Tendulkar, to Indian cricket what Michael Jordan is to basketball only multiplied several times over, has been proved human in this series, to the incredulity of roughly one billion of his countrymen.
His scores in his last four innings of 0 (fourth ball), 0 (second ball), 8 and 0 (first ball) are those of a clueless No. 11, not a batsman with 26 Test hundreds and an average of 58.
It took three balls for him to reassert himself. He clipped the first off his legs to the square-leg boundary and drove the second through mid-off for another boundary as the text book advises, both off the dangerous Dillon.
For an hour and 35 minutes either side of tea, he shaped as he hadn't done since he started the series with 79 at Bourda and 117 in the first innings at the Queen's Park Oval.
There were cuts, pulls and drives from the middle of his meaty bat, punishing anything fractionally off-line or length and especially those that were off both.
He was not flawless.
Hooper quickly introduced the left-arm Pedro Collins, who was responsible for Tendulkar's ducks in Barbados and Antigua, and Tendulkar's top-edged hook off his second ball landed in unprotected territory at square-leg.
He was 34 when, driving through the line, he offered Collins a low, barely catchable return to his left which the bowler followed with a bouncer and a good claim for lbw from the next two balls.
But Collins was wicketless when Hooper called on Adam Sanford to replace him for his first spell.
Tendulkar promptly cover-drove the bounding Carib for his seventh boundary but it was his last.

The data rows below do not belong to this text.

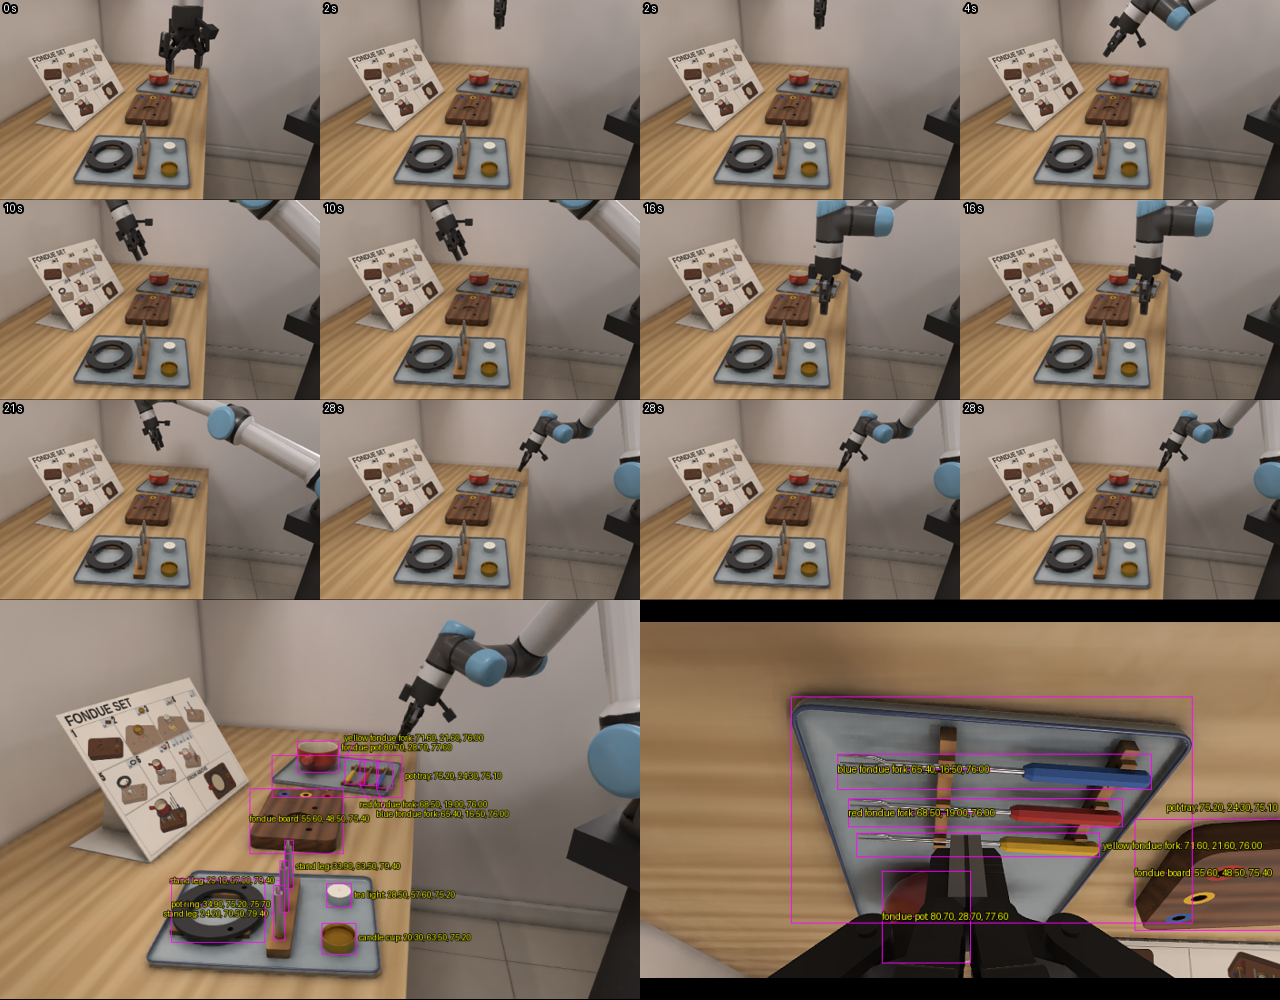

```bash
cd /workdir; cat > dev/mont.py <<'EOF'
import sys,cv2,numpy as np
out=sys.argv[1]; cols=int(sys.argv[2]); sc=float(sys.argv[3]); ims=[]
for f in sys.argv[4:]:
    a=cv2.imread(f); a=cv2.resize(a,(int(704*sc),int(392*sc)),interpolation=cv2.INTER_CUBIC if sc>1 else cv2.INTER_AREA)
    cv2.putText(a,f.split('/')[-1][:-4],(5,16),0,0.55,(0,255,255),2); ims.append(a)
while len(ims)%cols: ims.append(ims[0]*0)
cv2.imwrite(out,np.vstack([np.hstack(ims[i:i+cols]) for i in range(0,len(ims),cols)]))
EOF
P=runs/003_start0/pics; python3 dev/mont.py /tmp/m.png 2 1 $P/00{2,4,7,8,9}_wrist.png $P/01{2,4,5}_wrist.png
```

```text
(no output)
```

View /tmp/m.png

Essaying the same stroke from a ball of full length from the same bowler, he somehow got himself into a tangle.
The bat came down crooked and the ball diverted from its bottom edge into the stumps. Sabina, noisy at the worst of times, exploded with a cacaphony that could be heard in Montego Bay.
The hullaballo hadn't died down when Das, aiming to leg and across the line of a ball of good length from Cuffy, was clearly lbw.
It was the last wicket for the day for the West Indies as the left-handed Ganguly and Laxman played with few alarms.
The West Indies owed their final total as much to the assertive Jacobs as to the three young tyros of the previous day.
Adopting the method he knows best and that earned him his 118 in the previous Test he immediately took the attack to the bowlers.
He hoisted a four and a six over long-off with powerful, aerial strokes from successive balls during an over from Srinath that also contained four byes that sailed over the leaping wicket-keeper and cost 19.
The introduction of off-spinner Harbhajan Singh made no difference to him.
As Chanderpaul batted solidly at the other end to carry his series aggregate above 500, Jacobs continued his onslaught, twice lifting Harbhajan for six.
By the time Harbhajan gained his revenge and breached his back foot defence 20 minutes after lunch, the total was already past 400.
Harbhajan added the wickets of Dillon and Sanford to bring his haul to five for the innings.